Mike Sims-Walker

No. 81, 11, 10, 15
- Position: Wide receiver

Personal information
- Born: November 21, 1984 (age 41) Orlando, Florida, U.S.
- Listed height: 6 ft 2 in (1.88 m)
- Listed weight: 214 lb (97 kg)

Career information
- High school: Edgewater (Orlando)
- College: UCF (2003–2006)
- NFL draft: 2007: 3rd round, 79th overall pick

Career history
- Jacksonville Jaguars (2007–2010); St. Louis Rams (2011); Jacksonville Jaguars (2011); Winnipeg Blue Bombers (2013);

Awards and highlights
- First-team All-Conference USA (2006); Second-team All-Conference USA (2005);

Career NFL statistics
- Receptions: 134
- Receiving yards: 1,798
- Receiving touchdowns: 14
- Stats at Pro Football Reference

Career CFL statistics
- Receptions: 8
- Receiving yards: 137
- Stats at CFL.ca (archived)

= Mike Sims-Walker =

American gridiron football player (born 1984)

Michael Anthony Sims-Walker (born Michael Anthony Walker on November 21, 1984) is an American former professional football player who was a wide receiver in the National Football League (NFL). He played college football for the UCF Knights and was selected by the Jacksonville Jaguars in the third round of the 2007 NFL draft.

Sims-Walker also played in the NFL for the St. Louis Rams and in the Canadian Football League (CFL) for the Winnipeg Blue Bombers.

==Early life==
Sims-Walker played high school football at Edgewater High School in Orlando, Florida.

==College career==
Sims-Walker played college football at the University of Central Florida, where he was a teammate of fellow NFL receiver Brandon Marshall.
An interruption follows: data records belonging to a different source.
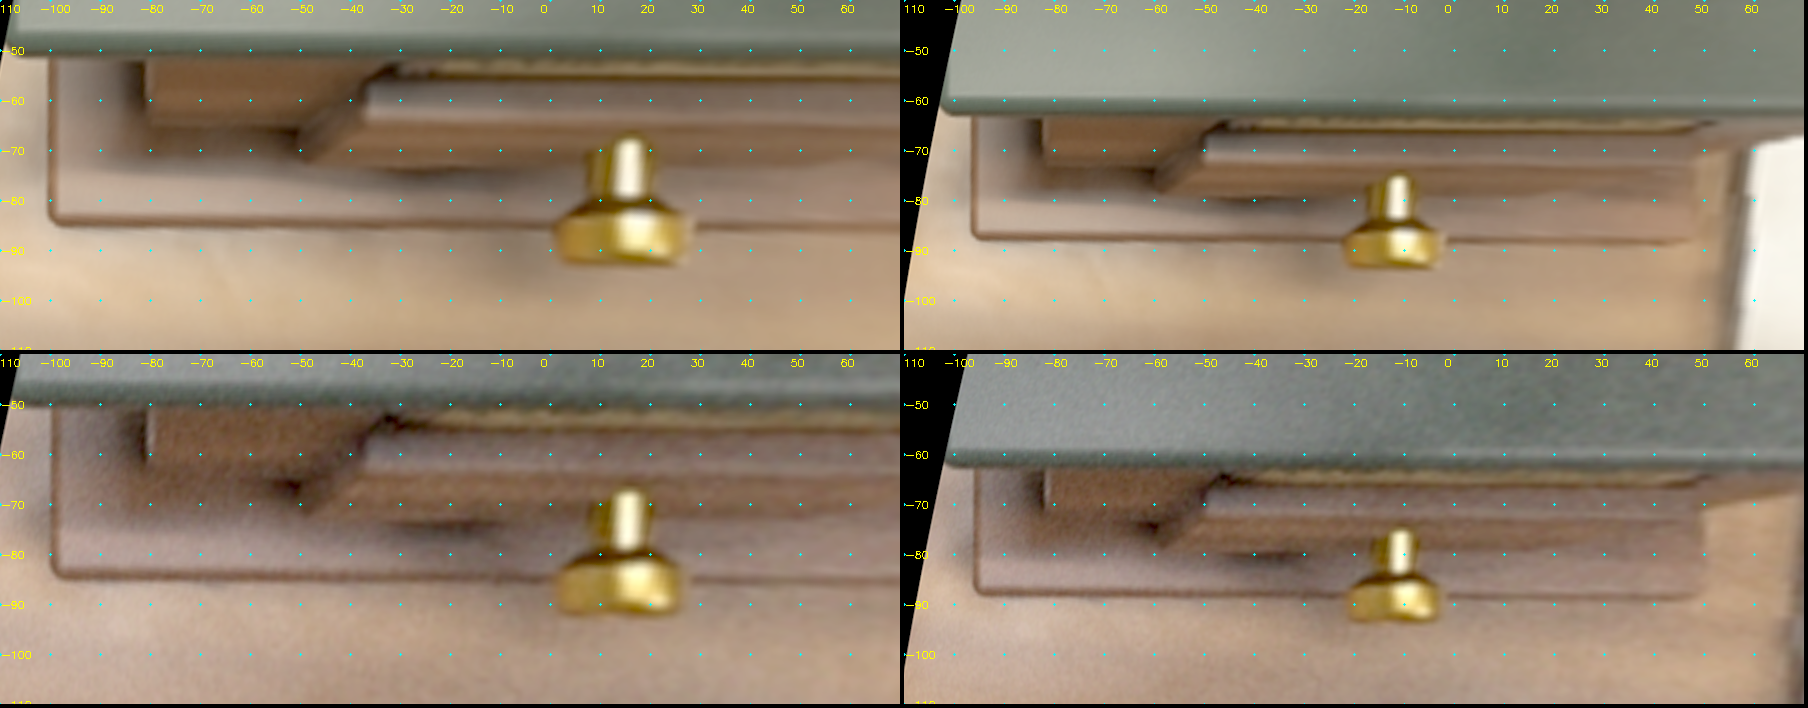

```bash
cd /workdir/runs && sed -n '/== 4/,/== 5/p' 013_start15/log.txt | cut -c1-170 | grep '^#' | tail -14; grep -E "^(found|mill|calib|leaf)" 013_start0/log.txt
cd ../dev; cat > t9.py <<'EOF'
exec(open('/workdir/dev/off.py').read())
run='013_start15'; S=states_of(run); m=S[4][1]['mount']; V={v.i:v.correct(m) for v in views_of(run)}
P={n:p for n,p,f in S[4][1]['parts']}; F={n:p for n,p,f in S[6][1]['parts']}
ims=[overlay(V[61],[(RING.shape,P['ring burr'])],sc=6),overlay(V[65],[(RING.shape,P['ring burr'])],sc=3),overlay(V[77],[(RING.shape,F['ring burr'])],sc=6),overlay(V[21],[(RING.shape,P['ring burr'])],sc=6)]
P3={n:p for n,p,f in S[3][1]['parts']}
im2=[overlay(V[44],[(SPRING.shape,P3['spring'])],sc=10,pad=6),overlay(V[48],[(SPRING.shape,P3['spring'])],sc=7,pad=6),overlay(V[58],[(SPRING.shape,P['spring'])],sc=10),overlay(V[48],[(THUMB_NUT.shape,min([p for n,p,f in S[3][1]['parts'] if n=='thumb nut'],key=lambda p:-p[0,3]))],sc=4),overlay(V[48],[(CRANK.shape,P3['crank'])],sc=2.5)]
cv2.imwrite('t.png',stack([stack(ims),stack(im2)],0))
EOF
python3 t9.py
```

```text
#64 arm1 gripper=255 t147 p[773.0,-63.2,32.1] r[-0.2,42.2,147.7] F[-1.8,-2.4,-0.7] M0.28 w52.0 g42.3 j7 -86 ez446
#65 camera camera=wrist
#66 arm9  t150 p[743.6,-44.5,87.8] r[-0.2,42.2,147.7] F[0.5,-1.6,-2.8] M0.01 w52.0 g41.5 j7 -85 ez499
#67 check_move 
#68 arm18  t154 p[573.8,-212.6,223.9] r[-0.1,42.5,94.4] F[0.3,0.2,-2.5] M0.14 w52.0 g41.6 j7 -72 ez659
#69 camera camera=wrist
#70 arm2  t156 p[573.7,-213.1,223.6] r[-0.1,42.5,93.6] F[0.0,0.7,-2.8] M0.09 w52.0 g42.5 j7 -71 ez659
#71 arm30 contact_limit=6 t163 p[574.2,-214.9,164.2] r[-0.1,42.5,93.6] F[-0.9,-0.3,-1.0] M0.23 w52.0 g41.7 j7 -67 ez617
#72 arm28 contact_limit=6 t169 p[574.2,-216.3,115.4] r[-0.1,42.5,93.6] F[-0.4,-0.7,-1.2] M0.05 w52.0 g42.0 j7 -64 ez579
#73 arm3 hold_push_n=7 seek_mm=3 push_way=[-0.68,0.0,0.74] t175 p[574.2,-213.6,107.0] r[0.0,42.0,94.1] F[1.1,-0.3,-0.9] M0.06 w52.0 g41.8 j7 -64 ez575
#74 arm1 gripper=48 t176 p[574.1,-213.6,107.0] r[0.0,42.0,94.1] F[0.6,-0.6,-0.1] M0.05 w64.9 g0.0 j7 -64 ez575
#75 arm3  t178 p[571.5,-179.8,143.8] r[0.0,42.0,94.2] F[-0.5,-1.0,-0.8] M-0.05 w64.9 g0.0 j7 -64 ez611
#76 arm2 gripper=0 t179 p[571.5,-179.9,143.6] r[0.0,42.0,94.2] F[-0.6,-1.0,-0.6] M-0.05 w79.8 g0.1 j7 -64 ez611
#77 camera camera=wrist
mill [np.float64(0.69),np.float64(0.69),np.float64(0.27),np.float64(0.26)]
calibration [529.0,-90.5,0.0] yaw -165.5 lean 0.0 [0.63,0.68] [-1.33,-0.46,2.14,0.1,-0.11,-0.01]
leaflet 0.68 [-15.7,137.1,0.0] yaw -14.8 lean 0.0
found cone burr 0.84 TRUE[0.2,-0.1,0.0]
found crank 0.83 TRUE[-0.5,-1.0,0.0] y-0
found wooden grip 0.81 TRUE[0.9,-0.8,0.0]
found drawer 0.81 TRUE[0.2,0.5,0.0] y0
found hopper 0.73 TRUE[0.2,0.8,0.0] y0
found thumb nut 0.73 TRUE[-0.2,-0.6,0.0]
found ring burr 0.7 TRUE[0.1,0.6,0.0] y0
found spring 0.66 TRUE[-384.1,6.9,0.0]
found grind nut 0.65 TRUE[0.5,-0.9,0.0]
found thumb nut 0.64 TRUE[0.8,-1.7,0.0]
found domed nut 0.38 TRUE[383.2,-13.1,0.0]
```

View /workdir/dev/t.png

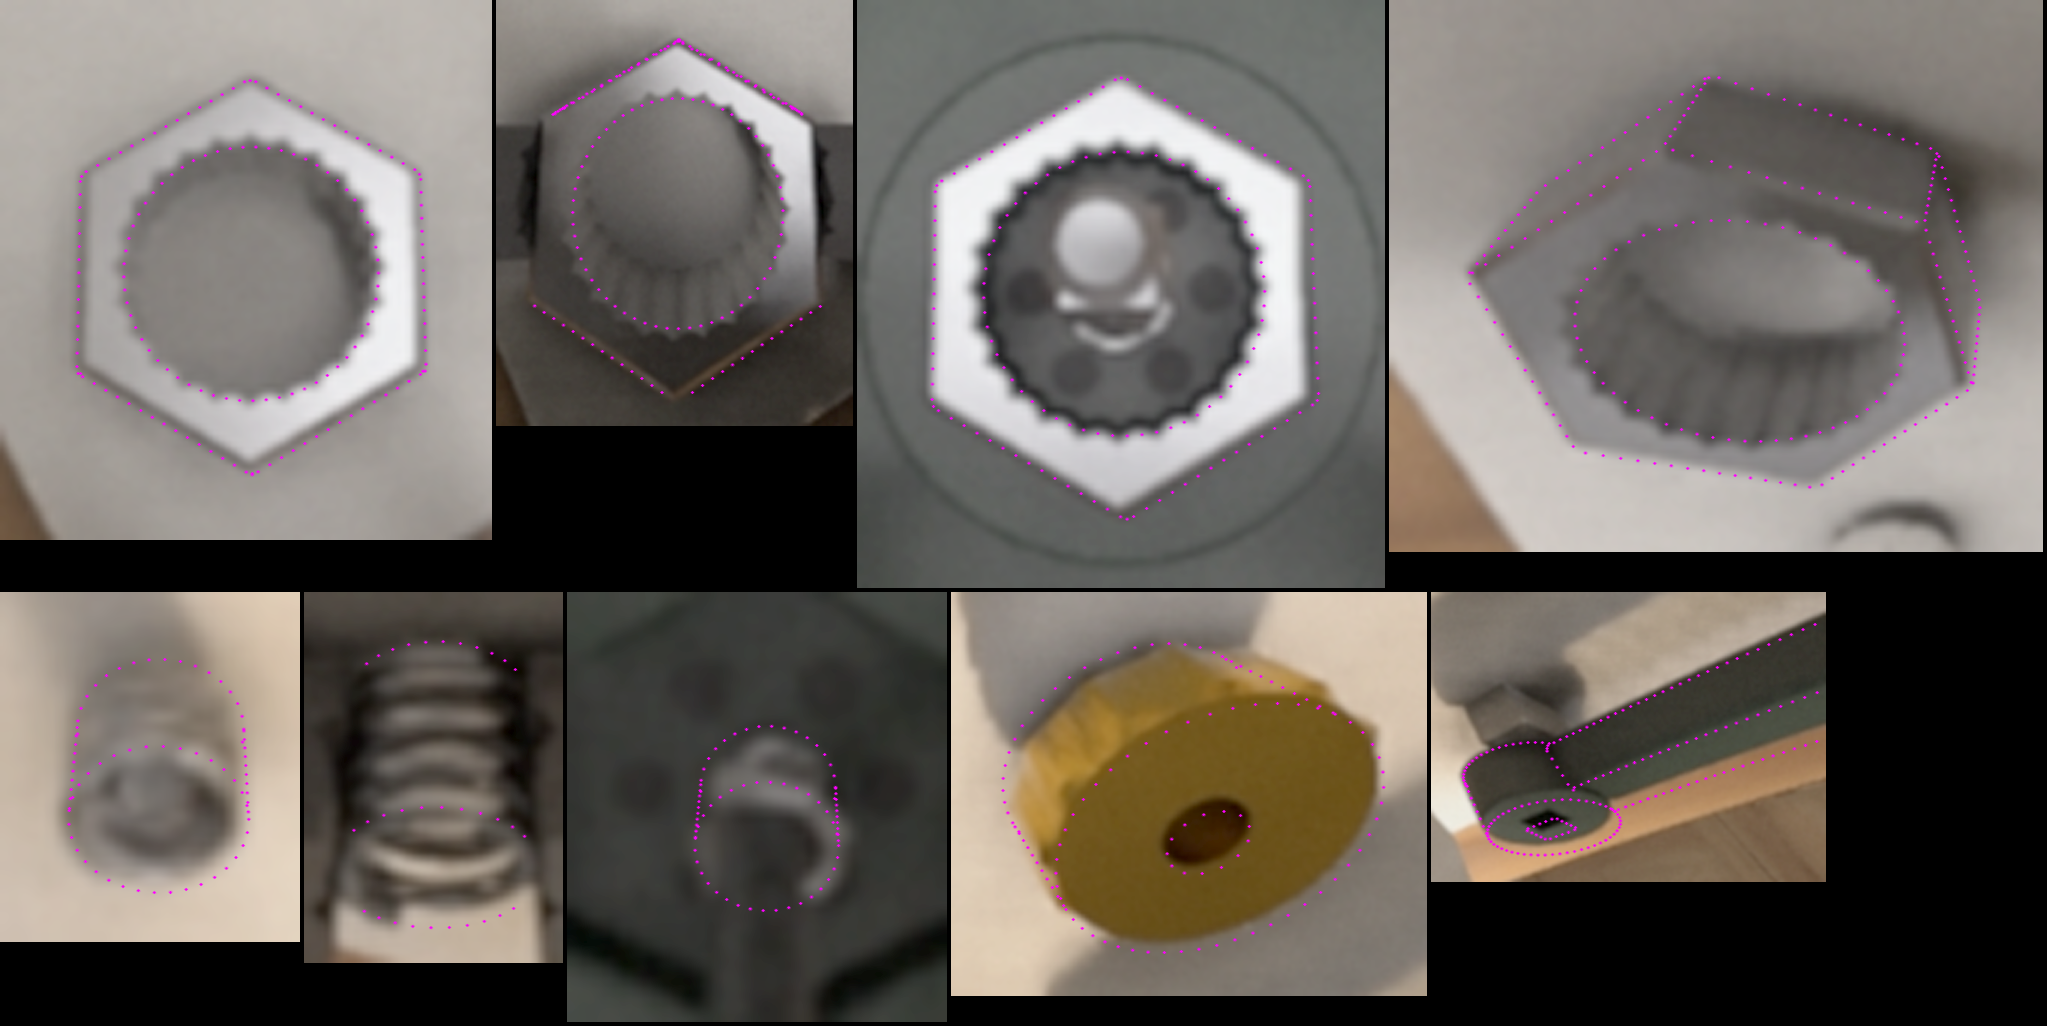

Sims-Walker played in 12 games as a true freshman and has 21 receptions for 337 yards. During his sophomore year, he played six games at cornerback due to injuries to the team. He had 9 catches for 191 yards, and also had three interceptions while playing defense. During his junior year, he played exclusively as wide receiver and ranked second on the team with 64 receptions for 855 yards and 9 touchdowns. During his senior year, he set the UCF record for most receptions in a single season with 90. He was a two-time All-Conference USA Selection during his collegiate career. He played in a total of 46 career games with 184 receptions for 2,561 yards (13.9 ypc average).

==Professional career==

Pre-draft measurables
| Height | Weight | 40-yard dash | 10-yard split | 20-yard split | 20-yard shuttle | Three-cone drill | Vertical jump | Broad jump | Bench press |
|---|---|---|---|---|---|---|---|---|---|
| 6 ft 2 in (1.88 m) | 209 lb (95 kg) | 4.35 s | 1.54 s | 2.53 s | 4.39 s | 6.92 s | 36.5 in (0.93 m) | 10 ft 1 in (3.07 m) | 18 reps |

===Jacksonville Jaguars (first stint)===
Sims-Walker was selected by the Jaguars in the third round of the 2007 NFL draft. He was unable to play during his first season because of a knee injury suffered in the fourth preseason game against the Washington Redskins.

In 2008, he played in nine games posting 16 receptions for 217 yards.

In 2009, Sims-Walker rebounded to become the Jaguars' leader in receptions (63) and receiving yards (869).

===St. Louis Rams===
After the 2010-2011 season, Sims-Walker became a free agent. On July 29, 2011, he was signed by the St. Louis Rams. He was released on October 17, 2011.

===Jacksonville Jaguars (second stint)===
On October 19, Sims-Walker re-signed with the Jaguars. He was placed on the injured reserve list on November 2, ending his season. He was released from the injured reserve list on December 4, 2011.

===Winnipeg Blue Bombers===
On August 27, 2013, Sims-Walker signed with the Winnipeg Blue Bombers of the Canadian Football League. He signed with the Bombers halfway through the 2013 CFL season. He was released by the Blue Bombers on March 6, 2014.

==Personal life==
In 2009, Walker officially changed his surname to Sims-Walker to honor his father, Michael Sims, who died from colon cancer on December 6, 2008. In 2010, he created the Mike Sims-Walker Foundation to honor his father. Through his foundation, he launched the Playmaker 11 Scholarship that provided 10 $200 one-time book stipends and one $1,000 book stipend to graduating high school seniors in the Jacksonville-area and his hometown of Orlando, Florida.

Sims-Walker is the uncle of Jeff Sims, who currently plays quarterback at Arizona State. He is also the uncle of Detroit Pistons player Paul Reed.

==In popular culture==
Sims-Walker, along with fellow Orlando native and NFL player Chris Johnson, has a unique celebration animation, the "Chopper City Juke," in Madden NFL 11.